Peripheral blood platelets from the Townes model of SCD or SA control mice were analyzed by flow cytometry for (A) CD62P expression (n = 3 mice) and (B) JonA expression (N = 4 mice). (C) Quantification of p-LYN expression by mean fluorescence intensity (MFI) (n = 6 mice). (D) Representative Seahorse glycolytic rate assay conducted on platelets from SCD mice compared with SA control mice (n = 3 mice). (E) Basal glycolysis levels (n = 3 mice). (F) Compensatory glycolysis levels (n = 3 mice). (G) Sorted MKs from SCD mice or SA control mice were analyzed by RT-PCR for glycolysis associated gene expression (n = 4 mice). Peripheral blood platelets from SCD or healthy donor patients were analyzed by (H) Seahorse glycolytic rate assay (n = 3). (I) Basal glycolysis levels of SCD platelets or healthy donor control platelets (n = 3). (J) Compensatory glycolysis of SCD platelets or healthy donor control platelets (n = 3). *P ≤ 0.05, **P ≤ 0.01, ***P ≤ 0.001, ****P ≤ 0.0001. Data were analyzed with 2-tailed, unpaired Student’s t test. Data are presented as mean ± SEM.

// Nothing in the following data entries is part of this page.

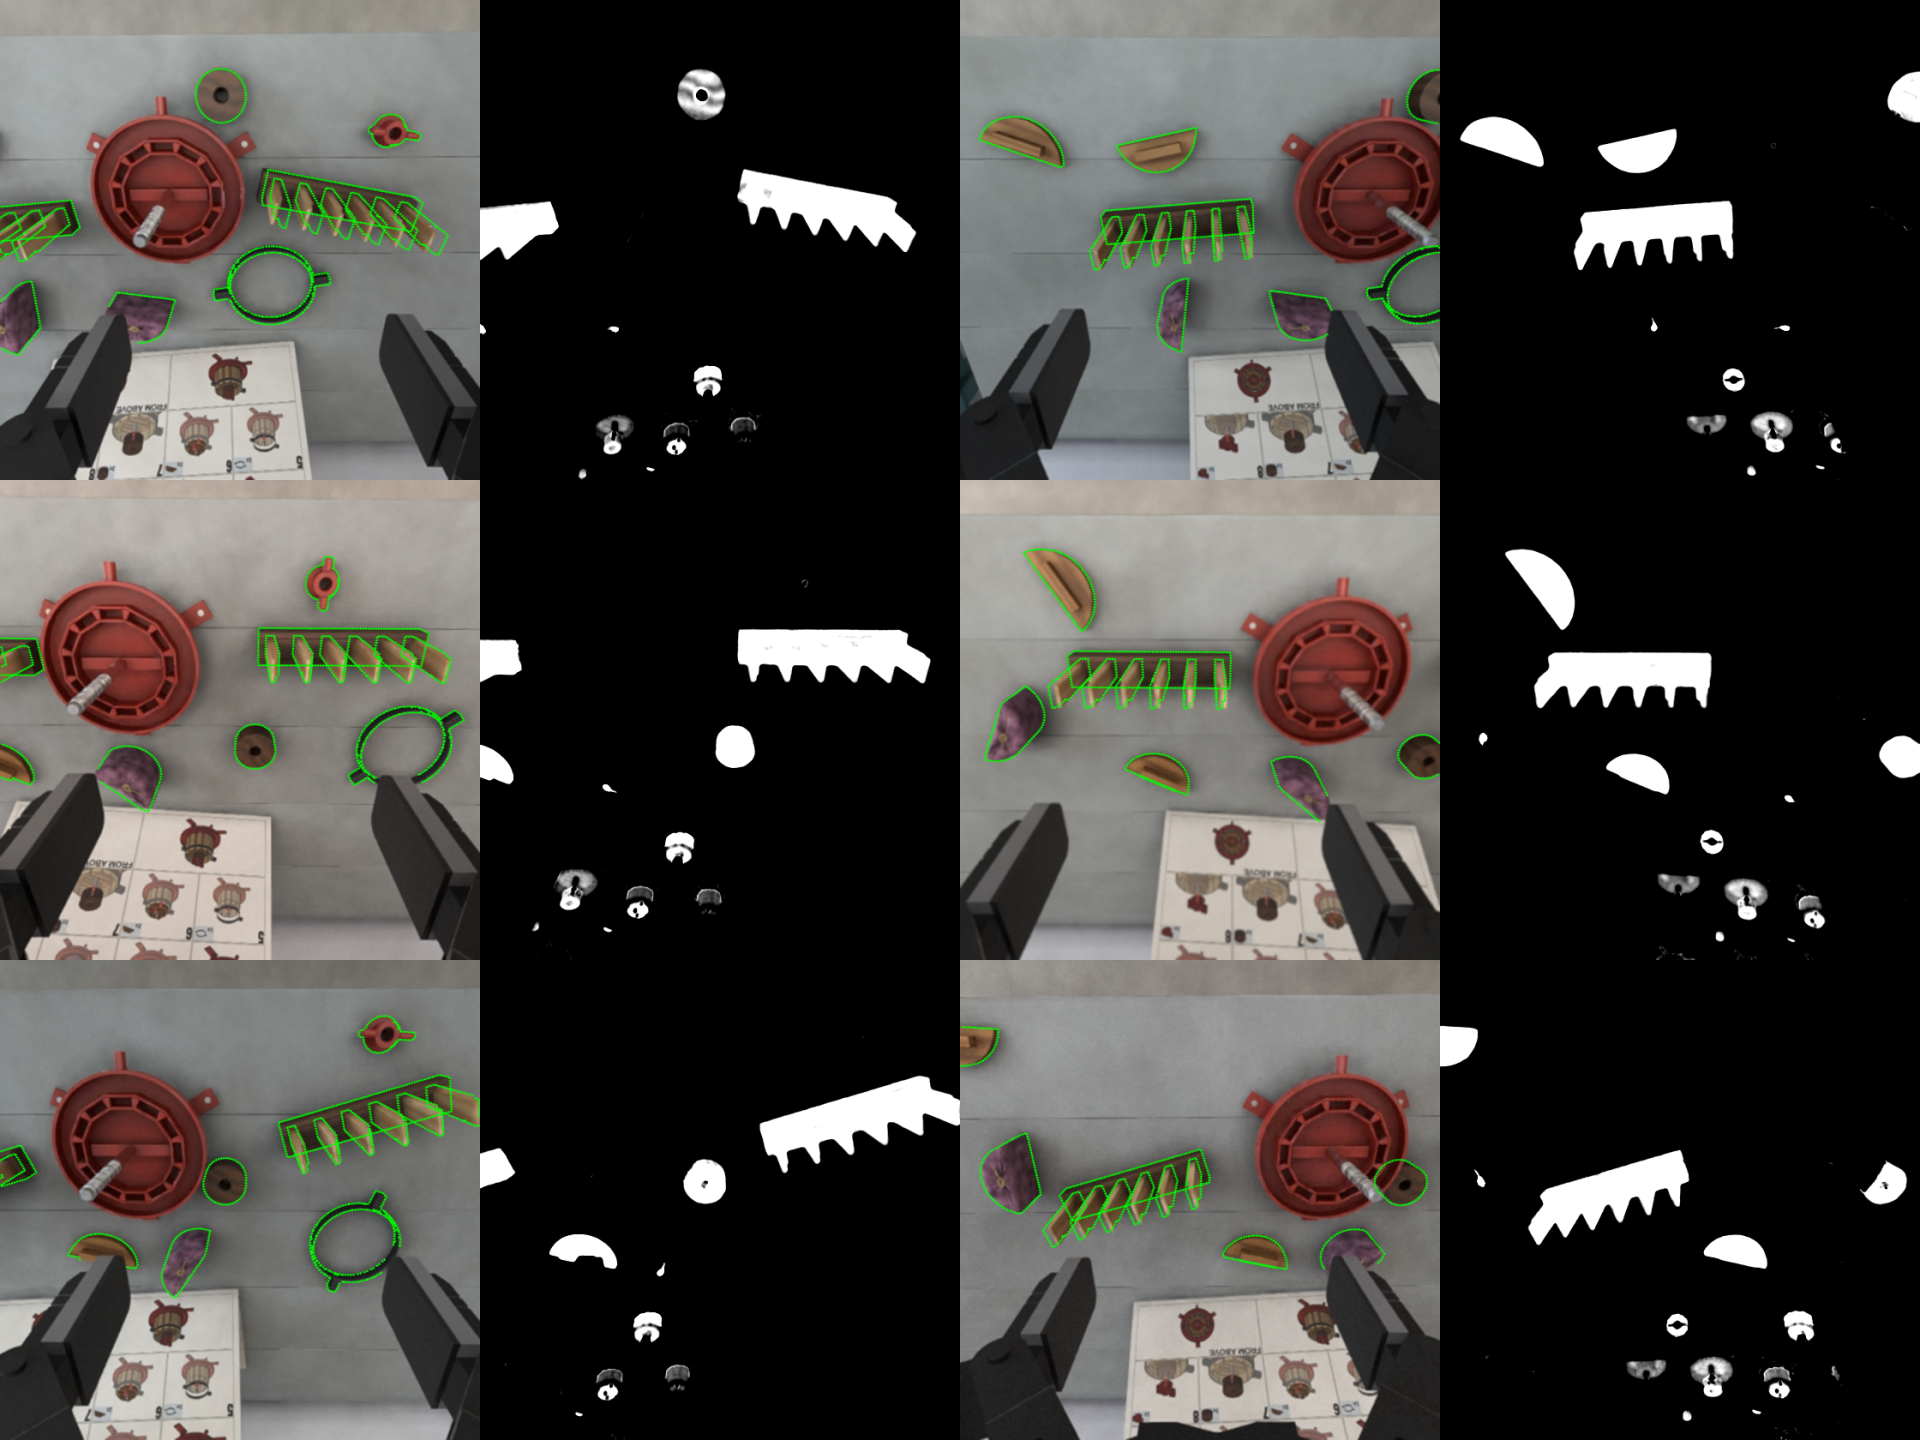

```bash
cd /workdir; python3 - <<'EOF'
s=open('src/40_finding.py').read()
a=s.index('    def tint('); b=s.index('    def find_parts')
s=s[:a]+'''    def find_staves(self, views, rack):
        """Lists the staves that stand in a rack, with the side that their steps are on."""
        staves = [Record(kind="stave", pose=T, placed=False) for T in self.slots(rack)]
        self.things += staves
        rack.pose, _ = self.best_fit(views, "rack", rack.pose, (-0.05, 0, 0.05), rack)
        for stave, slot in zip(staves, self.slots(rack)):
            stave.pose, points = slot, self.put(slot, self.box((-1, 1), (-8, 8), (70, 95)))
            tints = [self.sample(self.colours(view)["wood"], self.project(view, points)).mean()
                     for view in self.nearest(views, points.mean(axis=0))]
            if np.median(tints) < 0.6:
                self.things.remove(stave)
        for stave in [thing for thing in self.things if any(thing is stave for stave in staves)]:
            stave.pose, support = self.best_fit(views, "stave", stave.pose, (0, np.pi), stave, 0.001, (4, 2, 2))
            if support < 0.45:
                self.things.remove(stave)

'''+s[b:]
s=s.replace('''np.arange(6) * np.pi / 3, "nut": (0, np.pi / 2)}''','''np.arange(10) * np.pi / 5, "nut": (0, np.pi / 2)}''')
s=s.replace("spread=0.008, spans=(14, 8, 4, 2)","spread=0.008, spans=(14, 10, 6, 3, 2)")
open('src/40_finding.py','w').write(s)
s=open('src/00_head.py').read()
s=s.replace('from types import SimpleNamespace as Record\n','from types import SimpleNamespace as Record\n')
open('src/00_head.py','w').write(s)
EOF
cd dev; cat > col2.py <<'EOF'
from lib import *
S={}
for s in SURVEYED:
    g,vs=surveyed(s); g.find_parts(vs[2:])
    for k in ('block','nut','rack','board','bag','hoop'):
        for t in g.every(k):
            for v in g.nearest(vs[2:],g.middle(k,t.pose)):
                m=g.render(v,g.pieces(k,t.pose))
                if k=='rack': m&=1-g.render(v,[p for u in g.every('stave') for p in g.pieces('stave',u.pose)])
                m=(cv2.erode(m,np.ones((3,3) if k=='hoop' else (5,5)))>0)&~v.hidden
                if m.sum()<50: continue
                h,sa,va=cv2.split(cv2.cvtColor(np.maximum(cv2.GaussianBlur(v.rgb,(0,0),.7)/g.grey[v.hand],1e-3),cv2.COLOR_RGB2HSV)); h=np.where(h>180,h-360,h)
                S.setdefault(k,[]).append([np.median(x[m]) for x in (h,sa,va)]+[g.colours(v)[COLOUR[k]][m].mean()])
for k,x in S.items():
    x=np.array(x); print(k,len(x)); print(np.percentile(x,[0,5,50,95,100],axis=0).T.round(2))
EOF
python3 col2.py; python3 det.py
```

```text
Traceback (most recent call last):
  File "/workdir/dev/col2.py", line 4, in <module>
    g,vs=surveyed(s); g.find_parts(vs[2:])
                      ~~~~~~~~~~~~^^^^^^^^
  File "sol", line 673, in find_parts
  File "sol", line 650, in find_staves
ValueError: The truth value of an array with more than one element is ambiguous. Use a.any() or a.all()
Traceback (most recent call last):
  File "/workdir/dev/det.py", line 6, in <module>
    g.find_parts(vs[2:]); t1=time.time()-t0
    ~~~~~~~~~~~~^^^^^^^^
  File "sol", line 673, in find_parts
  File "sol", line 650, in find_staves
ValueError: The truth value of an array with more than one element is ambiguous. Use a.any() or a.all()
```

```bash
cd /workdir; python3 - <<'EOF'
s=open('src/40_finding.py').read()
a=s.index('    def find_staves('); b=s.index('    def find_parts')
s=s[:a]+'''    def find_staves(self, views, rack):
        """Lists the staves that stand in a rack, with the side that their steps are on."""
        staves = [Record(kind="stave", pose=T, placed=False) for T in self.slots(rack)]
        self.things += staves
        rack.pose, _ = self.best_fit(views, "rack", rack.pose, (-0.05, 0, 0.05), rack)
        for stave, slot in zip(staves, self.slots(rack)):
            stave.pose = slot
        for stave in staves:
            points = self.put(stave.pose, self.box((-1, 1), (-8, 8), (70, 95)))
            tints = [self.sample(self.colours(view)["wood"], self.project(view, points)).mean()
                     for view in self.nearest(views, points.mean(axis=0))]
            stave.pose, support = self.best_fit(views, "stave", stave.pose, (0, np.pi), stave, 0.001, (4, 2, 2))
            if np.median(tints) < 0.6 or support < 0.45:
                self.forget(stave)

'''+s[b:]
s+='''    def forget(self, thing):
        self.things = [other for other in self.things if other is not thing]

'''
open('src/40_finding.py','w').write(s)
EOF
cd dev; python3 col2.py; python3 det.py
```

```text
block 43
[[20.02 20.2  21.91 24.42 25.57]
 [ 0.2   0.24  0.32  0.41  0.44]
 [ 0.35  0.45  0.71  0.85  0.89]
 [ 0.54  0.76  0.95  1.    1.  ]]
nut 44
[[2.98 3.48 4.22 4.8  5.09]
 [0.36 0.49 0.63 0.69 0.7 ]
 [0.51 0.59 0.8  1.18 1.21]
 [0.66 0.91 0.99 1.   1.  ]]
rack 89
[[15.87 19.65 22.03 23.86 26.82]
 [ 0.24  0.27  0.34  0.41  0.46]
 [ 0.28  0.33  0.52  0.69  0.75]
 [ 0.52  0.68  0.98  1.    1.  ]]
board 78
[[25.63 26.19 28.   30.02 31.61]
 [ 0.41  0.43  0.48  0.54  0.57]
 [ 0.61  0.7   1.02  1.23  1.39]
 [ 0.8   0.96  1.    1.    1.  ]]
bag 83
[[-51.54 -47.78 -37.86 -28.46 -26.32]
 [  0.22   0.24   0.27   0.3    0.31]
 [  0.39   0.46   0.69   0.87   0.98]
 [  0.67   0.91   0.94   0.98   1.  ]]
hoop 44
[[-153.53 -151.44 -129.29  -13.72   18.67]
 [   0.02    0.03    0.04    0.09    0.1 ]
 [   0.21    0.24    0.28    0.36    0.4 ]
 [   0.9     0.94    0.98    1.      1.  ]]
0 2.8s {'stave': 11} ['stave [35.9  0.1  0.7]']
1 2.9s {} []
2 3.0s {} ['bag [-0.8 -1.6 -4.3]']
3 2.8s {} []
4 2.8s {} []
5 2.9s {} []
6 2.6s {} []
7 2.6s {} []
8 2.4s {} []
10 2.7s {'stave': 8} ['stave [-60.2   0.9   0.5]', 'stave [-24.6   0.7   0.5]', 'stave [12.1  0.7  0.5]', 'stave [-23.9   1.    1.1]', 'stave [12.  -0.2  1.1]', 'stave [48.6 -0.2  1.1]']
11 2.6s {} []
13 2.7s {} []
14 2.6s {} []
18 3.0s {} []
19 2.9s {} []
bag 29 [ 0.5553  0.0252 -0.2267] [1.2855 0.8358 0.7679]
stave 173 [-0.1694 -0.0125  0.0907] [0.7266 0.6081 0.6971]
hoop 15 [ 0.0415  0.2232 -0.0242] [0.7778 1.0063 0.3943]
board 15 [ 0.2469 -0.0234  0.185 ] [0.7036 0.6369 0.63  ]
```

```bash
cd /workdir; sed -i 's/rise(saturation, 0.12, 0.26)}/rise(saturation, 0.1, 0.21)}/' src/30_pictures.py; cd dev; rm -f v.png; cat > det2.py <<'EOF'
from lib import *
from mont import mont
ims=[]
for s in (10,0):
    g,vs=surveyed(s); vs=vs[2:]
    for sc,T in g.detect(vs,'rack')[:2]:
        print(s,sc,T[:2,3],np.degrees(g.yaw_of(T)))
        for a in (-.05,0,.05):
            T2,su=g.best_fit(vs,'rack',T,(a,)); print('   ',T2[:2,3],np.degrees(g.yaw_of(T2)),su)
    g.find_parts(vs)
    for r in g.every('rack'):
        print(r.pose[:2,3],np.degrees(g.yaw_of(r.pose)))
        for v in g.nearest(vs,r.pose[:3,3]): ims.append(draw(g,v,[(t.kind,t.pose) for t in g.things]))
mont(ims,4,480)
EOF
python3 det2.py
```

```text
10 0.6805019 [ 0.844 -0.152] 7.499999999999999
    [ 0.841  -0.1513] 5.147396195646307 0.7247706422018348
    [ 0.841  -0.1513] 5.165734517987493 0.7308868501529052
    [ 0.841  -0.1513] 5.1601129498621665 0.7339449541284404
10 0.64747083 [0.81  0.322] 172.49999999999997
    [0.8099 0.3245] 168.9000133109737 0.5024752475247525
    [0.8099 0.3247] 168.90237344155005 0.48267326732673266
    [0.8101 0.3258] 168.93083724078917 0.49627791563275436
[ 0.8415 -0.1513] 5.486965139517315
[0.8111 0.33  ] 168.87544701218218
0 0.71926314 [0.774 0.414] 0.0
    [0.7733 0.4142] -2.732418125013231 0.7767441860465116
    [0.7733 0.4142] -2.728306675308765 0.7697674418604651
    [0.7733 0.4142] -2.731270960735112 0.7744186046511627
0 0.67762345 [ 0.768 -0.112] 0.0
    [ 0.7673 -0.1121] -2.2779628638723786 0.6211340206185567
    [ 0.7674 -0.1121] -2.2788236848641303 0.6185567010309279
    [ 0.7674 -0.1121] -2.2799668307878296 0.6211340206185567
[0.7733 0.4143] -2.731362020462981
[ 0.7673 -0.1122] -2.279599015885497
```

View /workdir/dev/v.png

Figure 7. MSCs contribute to increased platelet activation in SCD.

SA murine MKs were cultured together with MSCs from SS or SA mice. Platelets from cocultures were analyzed by flow cytometry for expression of (A) CD62P (n = 6) and (B) JonA (n = 6). SA or SS MSCs were analyzed by RT-PCR for expression of (C) Cx43 (encoded by Gja1) relative to Gapdh (n = 3). (D) Cx43 (encoded by Gja1) relative to Gapdh in 20 μM hemin-treated MSCs or vehicle control-treated MSCs (n = 3–4). PhAM-floxed;E2a-cre murine MKs were cultured together with hemin-treated MSCs or vehicle-treated MSCs. Following coculture, flow cytometry assessment of (E) mean fluorescence intensity (MFI) of PhAM signal in MSCs (n = 4–5). (F) Percentage of CD62P⁺ platelets from hemin-treated MSC MK cocultures normalized to the MK + MSC group (n = 4). C57BL/6 murine MKs cultured alone or together with vehicle-treated MSCs or hemin-treated MSCs. (G) Mitotracker green signal in MKs (n = 5) and (H) mitotracker green signal in platelets (n = 3-6). (I) Mitotracker green signal in peripheral blood platelets from patients with SCD or healthy donors (n = 7). (J) Flow cytometry analysis of P-LYN expression in murine platelets from cocultures of MKs only, MKs + MSCs, and MKs + hemin-pretreated MSCs (n = 4–5). *P ≤ 0.05, **P ≤ 0.01, ***P ≤ 0.001, ****P ≤ 0.0001. Data in A–F and I were analyzed with 2-tailed, unpaired Student’s t test. Data in G, H, and J were analyzed by 1-way ANOVA with Tukey’s multiple comparison test. Data are presented as mean ± SEM.